Sure, they’re incremental laws that were passed only after irreparable harm has been done to
communities and families, however, it’s crucial to consider the locations and the ways to make
change possible — and also to recognize it’s possible that it is possible that the Second
Amendment, even as read as it is in Heller, could actually support these needed changes, at a
minimum in the short term.
However, that doesn’t mean the majority of conservatives of the Supreme Court won’t issue a
more extreme interpretation of the Second Amendment in the near future.
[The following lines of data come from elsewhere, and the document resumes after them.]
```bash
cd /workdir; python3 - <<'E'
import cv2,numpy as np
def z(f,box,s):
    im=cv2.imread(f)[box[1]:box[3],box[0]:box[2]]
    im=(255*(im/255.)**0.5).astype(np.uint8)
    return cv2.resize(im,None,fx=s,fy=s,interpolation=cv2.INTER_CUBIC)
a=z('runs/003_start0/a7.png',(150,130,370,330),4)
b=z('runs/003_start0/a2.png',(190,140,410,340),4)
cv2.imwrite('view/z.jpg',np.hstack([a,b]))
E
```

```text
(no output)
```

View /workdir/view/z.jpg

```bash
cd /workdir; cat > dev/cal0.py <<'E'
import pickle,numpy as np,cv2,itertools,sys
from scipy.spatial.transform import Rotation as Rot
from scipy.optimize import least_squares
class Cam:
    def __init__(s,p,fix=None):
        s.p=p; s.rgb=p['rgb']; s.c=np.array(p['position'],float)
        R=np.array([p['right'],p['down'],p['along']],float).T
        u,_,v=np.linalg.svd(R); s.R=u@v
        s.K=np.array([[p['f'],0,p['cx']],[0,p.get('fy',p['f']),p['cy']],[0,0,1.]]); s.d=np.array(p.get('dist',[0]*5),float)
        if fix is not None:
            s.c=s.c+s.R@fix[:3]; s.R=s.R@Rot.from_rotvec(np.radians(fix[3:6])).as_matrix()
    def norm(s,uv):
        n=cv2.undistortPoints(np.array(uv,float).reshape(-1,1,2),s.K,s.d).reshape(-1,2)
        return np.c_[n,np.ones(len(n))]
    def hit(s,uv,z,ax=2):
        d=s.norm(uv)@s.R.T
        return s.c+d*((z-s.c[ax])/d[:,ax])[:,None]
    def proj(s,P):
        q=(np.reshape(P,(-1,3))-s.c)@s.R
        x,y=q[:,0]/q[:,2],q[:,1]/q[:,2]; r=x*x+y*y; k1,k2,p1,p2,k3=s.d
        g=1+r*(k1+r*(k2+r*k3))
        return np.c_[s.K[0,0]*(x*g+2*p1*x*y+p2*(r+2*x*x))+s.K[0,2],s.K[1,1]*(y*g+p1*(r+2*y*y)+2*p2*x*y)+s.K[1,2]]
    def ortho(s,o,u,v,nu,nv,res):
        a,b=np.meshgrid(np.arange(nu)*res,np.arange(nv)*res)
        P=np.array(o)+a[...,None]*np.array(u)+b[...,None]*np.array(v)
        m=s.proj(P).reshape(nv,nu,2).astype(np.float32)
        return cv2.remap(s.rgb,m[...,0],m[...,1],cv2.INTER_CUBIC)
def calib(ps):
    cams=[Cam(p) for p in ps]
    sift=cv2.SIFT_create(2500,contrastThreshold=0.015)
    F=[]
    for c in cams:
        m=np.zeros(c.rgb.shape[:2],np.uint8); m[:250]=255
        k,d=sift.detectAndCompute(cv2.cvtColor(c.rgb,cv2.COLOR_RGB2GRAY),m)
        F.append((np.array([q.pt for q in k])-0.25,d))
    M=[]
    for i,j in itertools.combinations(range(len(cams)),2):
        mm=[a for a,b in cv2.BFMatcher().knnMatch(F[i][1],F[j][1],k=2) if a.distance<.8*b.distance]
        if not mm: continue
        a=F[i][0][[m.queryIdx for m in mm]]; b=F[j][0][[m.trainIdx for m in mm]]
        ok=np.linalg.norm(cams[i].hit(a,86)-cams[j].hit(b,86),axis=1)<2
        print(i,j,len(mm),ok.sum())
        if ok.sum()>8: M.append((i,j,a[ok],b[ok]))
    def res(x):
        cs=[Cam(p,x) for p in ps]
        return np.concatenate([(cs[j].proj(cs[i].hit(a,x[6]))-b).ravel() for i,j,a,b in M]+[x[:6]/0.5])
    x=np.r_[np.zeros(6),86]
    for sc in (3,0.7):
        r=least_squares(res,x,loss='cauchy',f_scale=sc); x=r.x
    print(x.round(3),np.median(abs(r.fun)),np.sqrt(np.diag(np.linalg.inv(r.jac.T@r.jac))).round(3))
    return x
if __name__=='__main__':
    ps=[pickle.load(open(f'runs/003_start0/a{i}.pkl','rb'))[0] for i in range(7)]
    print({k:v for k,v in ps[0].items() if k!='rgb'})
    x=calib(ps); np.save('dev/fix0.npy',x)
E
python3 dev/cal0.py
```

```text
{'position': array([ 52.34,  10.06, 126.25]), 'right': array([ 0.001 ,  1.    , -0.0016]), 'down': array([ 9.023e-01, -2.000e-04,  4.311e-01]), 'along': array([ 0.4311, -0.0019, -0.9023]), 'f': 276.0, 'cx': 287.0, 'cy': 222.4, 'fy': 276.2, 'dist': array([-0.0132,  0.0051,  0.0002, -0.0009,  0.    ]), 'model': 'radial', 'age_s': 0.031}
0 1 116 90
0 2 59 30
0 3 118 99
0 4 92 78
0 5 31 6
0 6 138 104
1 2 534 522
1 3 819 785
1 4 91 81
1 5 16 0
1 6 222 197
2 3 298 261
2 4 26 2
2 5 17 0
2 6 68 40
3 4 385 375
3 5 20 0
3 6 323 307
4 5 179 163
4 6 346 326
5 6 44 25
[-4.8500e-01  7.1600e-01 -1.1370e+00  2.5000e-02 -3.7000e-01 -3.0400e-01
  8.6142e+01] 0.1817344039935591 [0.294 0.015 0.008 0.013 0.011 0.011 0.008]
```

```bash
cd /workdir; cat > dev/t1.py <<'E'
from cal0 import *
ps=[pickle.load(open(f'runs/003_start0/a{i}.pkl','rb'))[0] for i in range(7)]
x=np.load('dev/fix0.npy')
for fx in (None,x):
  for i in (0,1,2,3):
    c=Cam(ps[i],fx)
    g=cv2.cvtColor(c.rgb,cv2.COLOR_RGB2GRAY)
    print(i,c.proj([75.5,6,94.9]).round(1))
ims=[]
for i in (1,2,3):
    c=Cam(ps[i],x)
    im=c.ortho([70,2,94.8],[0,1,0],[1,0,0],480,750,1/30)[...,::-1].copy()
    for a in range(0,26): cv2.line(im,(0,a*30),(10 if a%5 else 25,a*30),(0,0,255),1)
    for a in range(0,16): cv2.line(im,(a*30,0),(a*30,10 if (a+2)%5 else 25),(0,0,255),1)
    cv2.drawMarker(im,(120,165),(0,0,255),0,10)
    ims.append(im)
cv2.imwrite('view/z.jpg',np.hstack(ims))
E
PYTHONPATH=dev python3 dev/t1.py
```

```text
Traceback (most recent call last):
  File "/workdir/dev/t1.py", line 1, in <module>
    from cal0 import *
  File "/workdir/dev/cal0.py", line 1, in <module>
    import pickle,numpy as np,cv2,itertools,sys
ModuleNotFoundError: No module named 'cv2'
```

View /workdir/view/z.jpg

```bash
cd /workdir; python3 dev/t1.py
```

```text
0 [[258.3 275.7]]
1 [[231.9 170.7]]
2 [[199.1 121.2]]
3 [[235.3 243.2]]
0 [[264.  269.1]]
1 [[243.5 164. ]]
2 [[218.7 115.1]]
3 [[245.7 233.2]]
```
New York State Rifle
& Pistol Association v Bruen, a case that contests the constitutionality of a New York law
requiring people who want to carry guns in public areas to get a permit and be at least 21 years
old, have “good moral character” and no criminal record and prove the necessity of carrying the
weapon in public this could open up some gun laws that are already in place in various states to
legal challenge, based on the outcome, Darrell Miller, a Second Amendment expert at Duke
Law School, said in an interview with Brennan Center’s Andrew Cohen.
“The justices at oral argument seemed genuinely concerned that a broad ruling on public carry
would embroil them in all kinds of minutiae about where guns can be prohibited — campuses,
subway cars, Times Square on New Year’s Eve, etc.,” He stated, describing how complex it
could require federal judges in federal court to monitor and decide on where guns should be
allowed in their jurisdictions.
However, Miller said, the influence of conservative politics, in this case, cannot be denied. “That
said, there’s a conservative supermajority on the Court that is clearly ready to flex its muscles
on issues that conservatives have long cared about — from abortion restrictions, to free
exercise, to gun rights — so I can’t rule out a broad and broadly disruptive ruling that would upend not only New York’s regulations but would call into question the constitutionality of nearly
every gun regulation, in every state, at every level of government.”